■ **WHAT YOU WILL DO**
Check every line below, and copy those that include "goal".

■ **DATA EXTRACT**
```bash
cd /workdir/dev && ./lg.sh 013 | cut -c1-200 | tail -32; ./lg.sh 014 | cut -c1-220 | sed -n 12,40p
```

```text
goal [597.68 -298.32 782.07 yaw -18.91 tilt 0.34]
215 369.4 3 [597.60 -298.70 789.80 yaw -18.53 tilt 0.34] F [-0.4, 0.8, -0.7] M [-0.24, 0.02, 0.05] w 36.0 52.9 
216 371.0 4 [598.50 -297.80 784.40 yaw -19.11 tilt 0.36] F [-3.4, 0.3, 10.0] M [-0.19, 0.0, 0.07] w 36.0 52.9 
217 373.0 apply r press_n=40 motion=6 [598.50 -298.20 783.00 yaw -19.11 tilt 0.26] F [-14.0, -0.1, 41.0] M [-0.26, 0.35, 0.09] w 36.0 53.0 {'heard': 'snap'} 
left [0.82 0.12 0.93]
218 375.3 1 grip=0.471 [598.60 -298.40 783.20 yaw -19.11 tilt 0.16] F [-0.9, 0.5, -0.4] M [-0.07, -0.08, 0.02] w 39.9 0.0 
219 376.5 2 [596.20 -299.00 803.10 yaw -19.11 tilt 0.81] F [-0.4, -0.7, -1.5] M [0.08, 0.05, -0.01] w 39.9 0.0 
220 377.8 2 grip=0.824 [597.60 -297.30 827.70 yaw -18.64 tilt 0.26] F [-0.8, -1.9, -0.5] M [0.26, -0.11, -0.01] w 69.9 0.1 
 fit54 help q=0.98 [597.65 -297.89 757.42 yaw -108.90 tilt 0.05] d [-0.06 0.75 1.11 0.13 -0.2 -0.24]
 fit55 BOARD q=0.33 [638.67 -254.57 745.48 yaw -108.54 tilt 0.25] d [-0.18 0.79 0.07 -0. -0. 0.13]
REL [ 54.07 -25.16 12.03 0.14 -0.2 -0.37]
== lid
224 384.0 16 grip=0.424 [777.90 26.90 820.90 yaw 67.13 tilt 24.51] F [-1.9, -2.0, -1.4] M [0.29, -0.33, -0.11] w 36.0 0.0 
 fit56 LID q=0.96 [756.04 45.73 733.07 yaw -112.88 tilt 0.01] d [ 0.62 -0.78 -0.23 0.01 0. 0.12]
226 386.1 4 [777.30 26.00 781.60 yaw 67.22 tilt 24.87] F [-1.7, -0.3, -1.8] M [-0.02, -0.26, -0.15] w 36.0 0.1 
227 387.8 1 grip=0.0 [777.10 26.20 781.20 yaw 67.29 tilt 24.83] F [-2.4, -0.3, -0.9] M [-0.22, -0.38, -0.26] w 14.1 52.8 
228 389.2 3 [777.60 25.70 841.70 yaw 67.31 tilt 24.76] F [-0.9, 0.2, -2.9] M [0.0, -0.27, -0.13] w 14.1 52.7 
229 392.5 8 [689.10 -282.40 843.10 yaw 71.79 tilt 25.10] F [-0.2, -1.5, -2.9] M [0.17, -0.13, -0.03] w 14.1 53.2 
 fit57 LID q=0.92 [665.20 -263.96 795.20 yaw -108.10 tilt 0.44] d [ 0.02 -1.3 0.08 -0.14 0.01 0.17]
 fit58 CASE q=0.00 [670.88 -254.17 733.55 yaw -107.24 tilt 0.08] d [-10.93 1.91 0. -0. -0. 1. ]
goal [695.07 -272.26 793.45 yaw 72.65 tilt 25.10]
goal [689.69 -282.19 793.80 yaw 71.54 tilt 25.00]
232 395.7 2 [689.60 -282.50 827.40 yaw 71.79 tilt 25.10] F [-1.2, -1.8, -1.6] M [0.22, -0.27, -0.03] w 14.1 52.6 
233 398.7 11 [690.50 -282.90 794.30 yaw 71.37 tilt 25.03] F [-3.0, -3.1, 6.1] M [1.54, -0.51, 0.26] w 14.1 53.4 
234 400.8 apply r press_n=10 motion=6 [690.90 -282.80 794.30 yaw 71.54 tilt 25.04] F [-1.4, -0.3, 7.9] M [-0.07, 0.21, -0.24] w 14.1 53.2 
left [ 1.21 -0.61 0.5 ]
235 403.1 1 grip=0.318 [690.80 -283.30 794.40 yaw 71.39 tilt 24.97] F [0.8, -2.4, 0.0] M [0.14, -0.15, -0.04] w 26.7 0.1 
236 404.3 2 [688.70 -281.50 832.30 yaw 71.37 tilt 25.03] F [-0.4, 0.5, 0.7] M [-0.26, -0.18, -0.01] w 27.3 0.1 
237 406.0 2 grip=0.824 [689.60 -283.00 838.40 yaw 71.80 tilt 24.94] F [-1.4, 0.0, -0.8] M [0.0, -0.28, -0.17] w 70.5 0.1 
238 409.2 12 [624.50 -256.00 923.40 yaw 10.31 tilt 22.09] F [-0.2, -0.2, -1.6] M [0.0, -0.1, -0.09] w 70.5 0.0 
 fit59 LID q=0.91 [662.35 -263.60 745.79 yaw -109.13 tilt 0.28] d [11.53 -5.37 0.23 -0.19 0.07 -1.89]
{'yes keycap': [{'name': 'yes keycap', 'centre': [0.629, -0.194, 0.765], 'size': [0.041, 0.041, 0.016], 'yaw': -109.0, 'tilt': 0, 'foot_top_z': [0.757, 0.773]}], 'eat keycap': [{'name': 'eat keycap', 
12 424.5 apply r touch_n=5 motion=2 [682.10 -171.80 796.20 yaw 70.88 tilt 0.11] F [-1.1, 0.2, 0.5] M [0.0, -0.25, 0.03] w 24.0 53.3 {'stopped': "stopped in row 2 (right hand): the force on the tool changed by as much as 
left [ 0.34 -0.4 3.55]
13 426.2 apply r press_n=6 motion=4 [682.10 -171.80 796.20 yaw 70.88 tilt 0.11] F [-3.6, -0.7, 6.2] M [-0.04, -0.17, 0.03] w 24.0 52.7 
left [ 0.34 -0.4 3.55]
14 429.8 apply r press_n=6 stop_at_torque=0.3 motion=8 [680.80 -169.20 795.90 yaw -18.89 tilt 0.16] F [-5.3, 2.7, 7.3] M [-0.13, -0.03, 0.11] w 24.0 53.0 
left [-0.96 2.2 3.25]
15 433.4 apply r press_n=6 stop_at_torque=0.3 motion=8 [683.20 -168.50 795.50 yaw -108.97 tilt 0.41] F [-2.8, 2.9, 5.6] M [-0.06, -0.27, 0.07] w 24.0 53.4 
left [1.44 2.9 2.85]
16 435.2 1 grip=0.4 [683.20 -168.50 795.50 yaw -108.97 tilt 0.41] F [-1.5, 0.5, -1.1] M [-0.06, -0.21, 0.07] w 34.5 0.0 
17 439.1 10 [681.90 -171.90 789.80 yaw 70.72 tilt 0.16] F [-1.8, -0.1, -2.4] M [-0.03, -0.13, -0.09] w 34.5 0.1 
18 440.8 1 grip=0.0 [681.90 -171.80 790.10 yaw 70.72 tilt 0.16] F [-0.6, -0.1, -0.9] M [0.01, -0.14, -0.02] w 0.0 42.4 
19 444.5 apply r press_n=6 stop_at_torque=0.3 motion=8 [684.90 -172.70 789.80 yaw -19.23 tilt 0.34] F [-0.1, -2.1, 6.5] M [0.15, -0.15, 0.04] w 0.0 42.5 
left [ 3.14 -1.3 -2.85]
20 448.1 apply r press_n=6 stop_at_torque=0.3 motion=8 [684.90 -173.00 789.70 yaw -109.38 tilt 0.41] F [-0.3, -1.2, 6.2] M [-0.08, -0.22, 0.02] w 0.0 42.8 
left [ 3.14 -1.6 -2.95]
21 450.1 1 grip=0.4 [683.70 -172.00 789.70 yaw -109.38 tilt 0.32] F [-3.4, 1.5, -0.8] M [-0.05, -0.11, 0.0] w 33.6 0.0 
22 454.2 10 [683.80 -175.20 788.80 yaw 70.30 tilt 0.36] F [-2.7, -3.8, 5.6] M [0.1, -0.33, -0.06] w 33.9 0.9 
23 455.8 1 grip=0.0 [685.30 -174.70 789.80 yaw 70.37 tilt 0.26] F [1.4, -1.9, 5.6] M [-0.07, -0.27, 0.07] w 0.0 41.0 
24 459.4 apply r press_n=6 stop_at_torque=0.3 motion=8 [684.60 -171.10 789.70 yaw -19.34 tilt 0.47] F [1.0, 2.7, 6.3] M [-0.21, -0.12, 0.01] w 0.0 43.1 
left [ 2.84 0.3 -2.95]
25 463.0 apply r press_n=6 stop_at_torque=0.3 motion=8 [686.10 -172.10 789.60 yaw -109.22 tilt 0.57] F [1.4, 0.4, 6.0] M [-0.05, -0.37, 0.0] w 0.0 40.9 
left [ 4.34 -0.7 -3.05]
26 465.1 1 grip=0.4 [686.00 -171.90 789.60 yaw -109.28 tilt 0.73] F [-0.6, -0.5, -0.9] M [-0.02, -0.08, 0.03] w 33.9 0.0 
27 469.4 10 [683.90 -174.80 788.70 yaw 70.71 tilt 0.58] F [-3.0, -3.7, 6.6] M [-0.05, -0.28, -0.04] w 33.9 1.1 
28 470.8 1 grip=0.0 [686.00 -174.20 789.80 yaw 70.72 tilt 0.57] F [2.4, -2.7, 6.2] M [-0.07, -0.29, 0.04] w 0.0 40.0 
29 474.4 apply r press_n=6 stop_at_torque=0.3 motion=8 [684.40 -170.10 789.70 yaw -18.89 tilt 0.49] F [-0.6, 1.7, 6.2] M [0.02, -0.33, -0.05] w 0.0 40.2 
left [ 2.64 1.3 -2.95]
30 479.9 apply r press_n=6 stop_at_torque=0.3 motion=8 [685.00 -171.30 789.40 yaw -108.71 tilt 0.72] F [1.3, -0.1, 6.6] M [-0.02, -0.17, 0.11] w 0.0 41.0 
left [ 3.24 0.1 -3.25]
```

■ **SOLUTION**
goal [597.68 -298.32 782.07 yaw -18.91 tilt 0.34]
goal [695.07 -272.26 793.45 yaw 72.65 tilt 25.10]
goal [689.69 -282.19 793.80 yaw 71.54 tilt 25.00]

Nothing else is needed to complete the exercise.